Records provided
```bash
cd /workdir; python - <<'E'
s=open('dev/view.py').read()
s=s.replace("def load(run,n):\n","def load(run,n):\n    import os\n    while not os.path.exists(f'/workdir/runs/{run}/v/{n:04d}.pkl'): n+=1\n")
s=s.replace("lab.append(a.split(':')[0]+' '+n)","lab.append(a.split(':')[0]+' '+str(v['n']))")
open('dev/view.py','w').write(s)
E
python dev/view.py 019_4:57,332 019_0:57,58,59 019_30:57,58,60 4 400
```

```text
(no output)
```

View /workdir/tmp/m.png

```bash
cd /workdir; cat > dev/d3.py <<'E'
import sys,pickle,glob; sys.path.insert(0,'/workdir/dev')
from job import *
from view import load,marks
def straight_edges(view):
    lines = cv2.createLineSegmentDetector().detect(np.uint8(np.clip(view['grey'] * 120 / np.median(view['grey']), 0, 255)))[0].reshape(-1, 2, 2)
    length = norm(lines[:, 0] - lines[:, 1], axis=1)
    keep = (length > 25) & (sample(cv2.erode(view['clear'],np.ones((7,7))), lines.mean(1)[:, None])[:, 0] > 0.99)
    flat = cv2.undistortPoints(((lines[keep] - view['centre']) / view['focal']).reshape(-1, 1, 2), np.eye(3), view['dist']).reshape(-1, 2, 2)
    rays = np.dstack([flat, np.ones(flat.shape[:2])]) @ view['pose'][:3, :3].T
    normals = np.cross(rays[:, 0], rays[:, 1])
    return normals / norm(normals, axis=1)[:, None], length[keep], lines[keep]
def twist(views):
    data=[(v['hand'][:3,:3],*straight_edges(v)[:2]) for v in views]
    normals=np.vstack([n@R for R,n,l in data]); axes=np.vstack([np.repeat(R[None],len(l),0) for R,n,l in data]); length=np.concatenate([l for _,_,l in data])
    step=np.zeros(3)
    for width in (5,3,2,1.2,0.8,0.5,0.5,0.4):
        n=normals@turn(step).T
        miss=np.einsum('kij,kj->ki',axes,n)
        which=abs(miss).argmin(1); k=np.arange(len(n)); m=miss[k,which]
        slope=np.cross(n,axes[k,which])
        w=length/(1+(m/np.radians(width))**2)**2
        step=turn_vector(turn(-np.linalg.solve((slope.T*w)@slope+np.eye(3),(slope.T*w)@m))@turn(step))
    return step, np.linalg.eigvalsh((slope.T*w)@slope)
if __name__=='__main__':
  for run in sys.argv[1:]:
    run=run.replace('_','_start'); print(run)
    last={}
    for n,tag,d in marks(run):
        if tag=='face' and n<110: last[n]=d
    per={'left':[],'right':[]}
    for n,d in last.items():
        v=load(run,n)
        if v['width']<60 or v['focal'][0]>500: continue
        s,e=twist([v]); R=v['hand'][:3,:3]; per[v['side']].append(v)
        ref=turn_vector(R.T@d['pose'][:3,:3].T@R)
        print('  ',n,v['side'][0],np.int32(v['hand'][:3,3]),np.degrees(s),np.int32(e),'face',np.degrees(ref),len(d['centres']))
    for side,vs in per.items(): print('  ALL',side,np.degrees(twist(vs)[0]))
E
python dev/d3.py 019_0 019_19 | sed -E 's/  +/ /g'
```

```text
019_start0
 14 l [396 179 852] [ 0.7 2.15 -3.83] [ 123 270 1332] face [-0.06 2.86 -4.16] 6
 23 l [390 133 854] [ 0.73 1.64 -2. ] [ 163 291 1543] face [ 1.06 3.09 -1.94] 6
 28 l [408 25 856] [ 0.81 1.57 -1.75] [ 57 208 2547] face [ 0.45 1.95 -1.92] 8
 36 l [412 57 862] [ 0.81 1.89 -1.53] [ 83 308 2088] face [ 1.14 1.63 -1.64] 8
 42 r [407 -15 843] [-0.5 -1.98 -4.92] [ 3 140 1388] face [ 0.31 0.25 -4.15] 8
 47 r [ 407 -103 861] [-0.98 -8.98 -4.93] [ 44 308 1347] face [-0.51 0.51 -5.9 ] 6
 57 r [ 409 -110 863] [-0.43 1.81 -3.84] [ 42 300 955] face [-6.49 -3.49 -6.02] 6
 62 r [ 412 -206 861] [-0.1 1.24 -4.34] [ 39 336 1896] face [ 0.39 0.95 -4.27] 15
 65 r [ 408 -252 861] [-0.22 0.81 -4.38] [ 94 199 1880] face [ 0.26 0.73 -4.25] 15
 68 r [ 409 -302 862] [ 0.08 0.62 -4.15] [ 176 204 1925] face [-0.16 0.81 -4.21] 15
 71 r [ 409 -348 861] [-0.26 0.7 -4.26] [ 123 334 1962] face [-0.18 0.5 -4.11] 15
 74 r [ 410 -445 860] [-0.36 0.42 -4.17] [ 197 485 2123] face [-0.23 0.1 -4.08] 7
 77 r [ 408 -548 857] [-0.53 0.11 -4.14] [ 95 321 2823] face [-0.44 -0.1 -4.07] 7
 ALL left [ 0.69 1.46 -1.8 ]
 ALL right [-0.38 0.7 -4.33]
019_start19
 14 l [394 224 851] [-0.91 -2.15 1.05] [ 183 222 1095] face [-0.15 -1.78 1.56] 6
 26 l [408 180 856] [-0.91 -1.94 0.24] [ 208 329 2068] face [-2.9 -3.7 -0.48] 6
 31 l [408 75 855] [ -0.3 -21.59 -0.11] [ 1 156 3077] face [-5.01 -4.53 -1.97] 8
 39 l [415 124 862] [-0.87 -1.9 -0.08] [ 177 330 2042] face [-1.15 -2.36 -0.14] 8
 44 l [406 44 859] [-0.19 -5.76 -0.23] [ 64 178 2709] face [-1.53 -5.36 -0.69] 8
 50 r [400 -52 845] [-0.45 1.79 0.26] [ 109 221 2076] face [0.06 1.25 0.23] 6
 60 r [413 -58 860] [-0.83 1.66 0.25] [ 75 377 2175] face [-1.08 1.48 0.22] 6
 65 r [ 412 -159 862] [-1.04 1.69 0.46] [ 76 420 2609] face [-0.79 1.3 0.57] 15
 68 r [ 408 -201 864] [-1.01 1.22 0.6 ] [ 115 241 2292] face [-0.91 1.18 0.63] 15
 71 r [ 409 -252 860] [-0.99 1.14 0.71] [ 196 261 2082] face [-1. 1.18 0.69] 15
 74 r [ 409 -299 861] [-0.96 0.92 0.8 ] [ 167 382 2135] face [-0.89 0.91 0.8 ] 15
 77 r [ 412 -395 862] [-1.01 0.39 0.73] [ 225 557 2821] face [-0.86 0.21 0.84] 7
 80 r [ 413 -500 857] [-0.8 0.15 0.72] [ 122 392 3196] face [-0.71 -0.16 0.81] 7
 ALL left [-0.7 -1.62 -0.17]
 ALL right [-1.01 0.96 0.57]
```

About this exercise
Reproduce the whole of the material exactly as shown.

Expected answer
```bash
cd /workdir; python - <<'E'
s=open('dev/view.py').read()
s=s.replace("def load(run,n):\n","def load(run,n):\n    import os\n    while not os.path.exists(f'/workdir/runs/{run}/v/{n:04d}.pkl'): n+=1\n")
s=s.replace("lab.append(a.split(':')[0]+' '+n)","lab.append(a.split(':')[0]+' '+str(v['n']))")
open('dev/view.py','w').write(s)
E
python dev/view.py 019_4:57,332 019_0:57,58,59 019_30:57,58,60 4 400
```

```text
(no output)
```

View /workdir/tmp/m.png

```bash
cd /workdir; cat > dev/d3.py <<'E'
import sys,pickle,glob; sys.path.insert(0,'/workdir/dev')
from job import *
from view import load,marks
def straight_edges(view):
    lines = cv2.createLineSegmentDetector().detect(np.uint8(np.clip(view['grey'] * 120 / np.median(view['grey']), 0, 255)))[0].reshape(-1, 2, 2)
    length = norm(lines[:, 0] - lines[:, 1], axis=1)
    keep = (length > 25) & (sample(cv2.erode(view['clear'],np.ones((7,7))), lines.mean(1)[:, None])[:, 0] > 0.99)
    flat = cv2.undistortPoints(((lines[keep] - view['centre']) / view['focal']).reshape(-1, 1, 2), np.eye(3), view['dist']).reshape(-1, 2, 2)
    rays = np.dstack([flat, np.ones(flat.shape[:2])]) @ view['pose'][:3, :3].T
    normals = np.cross(rays[:, 0], rays[:, 1])
    return normals / norm(normals, axis=1)[:, None], length[keep], lines[keep]
def twist(views):
    data=[(v['hand'][:3,:3],*straight_edges(v)[:2]) for v in views]
    normals=np.vstack([n@R for R,n,l in data]); axes=np.vstack([np.repeat(R[None],len(l),0) for R,n,l in data]); length=np.concatenate([l for _,_,l in data])
    step=np.zeros(3)
    for width in (5,3,2,1.2,0.8,0.5,0.5,0.4):
        n=normals@turn(step).T
        miss=np.einsum('kij,kj->ki',axes,n)
        which=abs(miss).argmin(1); k=np.arange(len(n)); m=miss[k,which]
        slope=np.cross(n,axes[k,which])
        w=length/(1+(m/np.radians(width))**2)**2
        step=turn_vector(turn(-np.linalg.solve((slope.T*w)@slope+np.eye(3),(slope.T*w)@m))@turn(step))
    return step, np.linalg.eigvalsh((slope.T*w)@slope)
if __name__=='__main__':
  for run in sys.argv[1:]:
    run=run.replace('_','_start'); print(run)
    last={}
    for n,tag,d in marks(run):
        if tag=='face' and n<110: last[n]=d
    per={'left':[],'right':[]}
    for n,d in last.items():
        v=load(run,n)
        if v['width']<60 or v['focal'][0]>500: continue
        s,e=twist([v]); R=v['hand'][:3,:3]; per[v['side']].append(v)
        ref=turn_vector(R.T@d['pose'][:3,:3].T@R)
        print('  ',n,v['side'][0],np.int32(v['hand'][:3,3]),np.degrees(s),np.int32(e),'face',np.degrees(ref),len(d['centres']))
    for side,vs in per.items(): print('  ALL',side,np.degrees(twist(vs)[0]))
E
python dev/d3.py 019_0 019_19 | sed -E 's/  +/ /g'
```

```text
019_start0
 14 l [396 179 852] [ 0.7 2.15 -3.83] [ 123 270 1332] face [-0.06 2.86 -4.16] 6
 23 l [390 133 854] [ 0.73 1.64 -2. ] [ 163 291 1543] face [ 1.06 3.09 -1.94] 6
 28 l [408 25 856] [ 0.81 1.57 -1.75] [ 57 208 2547] face [ 0.45 1.95 -1.92] 8
 36 l [412 57 862] [ 0.81 1.89 -1.53] [ 83 308 2088] face [ 1.14 1.63 -1.64] 8
 42 r [407 -15 843] [-0.5 -1.98 -4.92] [ 3 140 1388] face [ 0.31 0.25 -4.15] 8
 47 r [ 407 -103 861] [-0.98 -8.98 -4.93] [ 44 308 1347] face [-0.51 0.51 -5.9 ] 6
 57 r [ 409 -110 863] [-0.43 1.81 -3.84] [ 42 300 955] face [-6.49 -3.49 -6.02] 6
 62 r [ 412 -206 861] [-0.1 1.24 -4.34] [ 39 336 1896] face [ 0.39 0.95 -4.27] 15
 65 r [ 408 -252 861] [-0.22 0.81 -4.38] [ 94 199 1880] face [ 0.26 0.73 -4.25] 15
 68 r [ 409 -302 862] [ 0.08 0.62 -4.15] [ 176 204 1925] face [-0.16 0.81 -4.21] 15
 71 r [ 409 -348 861] [-0.26 0.7 -4.26] [ 123 334 1962] face [-0.18 0.5 -4.11] 15
 74 r [ 410 -445 860] [-0.36 0.42 -4.17] [ 197 485 2123] face [-0.23 0.1 -4.08] 7
 77 r [ 408 -548 857] [-0.53 0.11 -4.14] [ 95 321 2823] face [-0.44 -0.1 -4.07] 7
 ALL left [ 0.69 1.46 -1.8 ]
 ALL right [-0.38 0.7 -4.33]
019_start19
 14 l [394 224 851] [-0.91 -2.15 1.05] [ 183 222 1095] face [-0.15 -1.78 1.56] 6
 26 l [408 180 856] [-0.91 -1.94 0.24] [ 208 329 2068] face [-2.9 -3.7 -0.48] 6
 31 l [408 75 855] [ -0.3 -21.59 -0.11] [ 1 156 3077] face [-5.01 -4.53 -1.97] 8
 39 l [415 124 862] [-0.87 -1.9 -0.08] [ 177 330 2042] face [-1.15 -2.36 -0.14] 8
 44 l [406 44 859] [-0.19 -5.76 -0.23] [ 64 178 2709] face [-1.53 -5.36 -0.69] 8
 50 r [400 -52 845] [-0.45 1.79 0.26] [ 109 221 2076] face [0.06 1.25 0.23] 6
 60 r [413 -58 860] [-0.83 1.66 0.25] [ 75 377 2175] face [-1.08 1.48 0.22] 6
 65 r [ 412 -159 862] [-1.04 1.69 0.46] [ 76 420 2609] face [-0.79 1.3 0.57] 15
 68 r [ 408 -201 864] [-1.01 1.22 0.6 ] [ 115 241 2292] face [-0.91 1.18 0.63] 15
 71 r [ 409 -252 860] [-0.99 1.14 0.71] [ 196 261 2082] face [-1. 1.18 0.69] 15
 74 r [ 409 -299 861] [-0.96 0.92 0.8 ] [ 167 382 2135] face [-0.89 0.91 0.8 ] 15
 77 r [ 412 -395 862] [-1.01 0.39 0.73] [ 225 557 2821] face [-0.86 0.21 0.84] 7
 80 r [ 413 -500 857] [-0.8 0.15 0.72] [ 122 392 3196] face [-0.71 -0.16 0.81] 7
 ALL left [-0.7 -1.62 -0.17]
 ALL right [-1.01 0.96 0.57]
```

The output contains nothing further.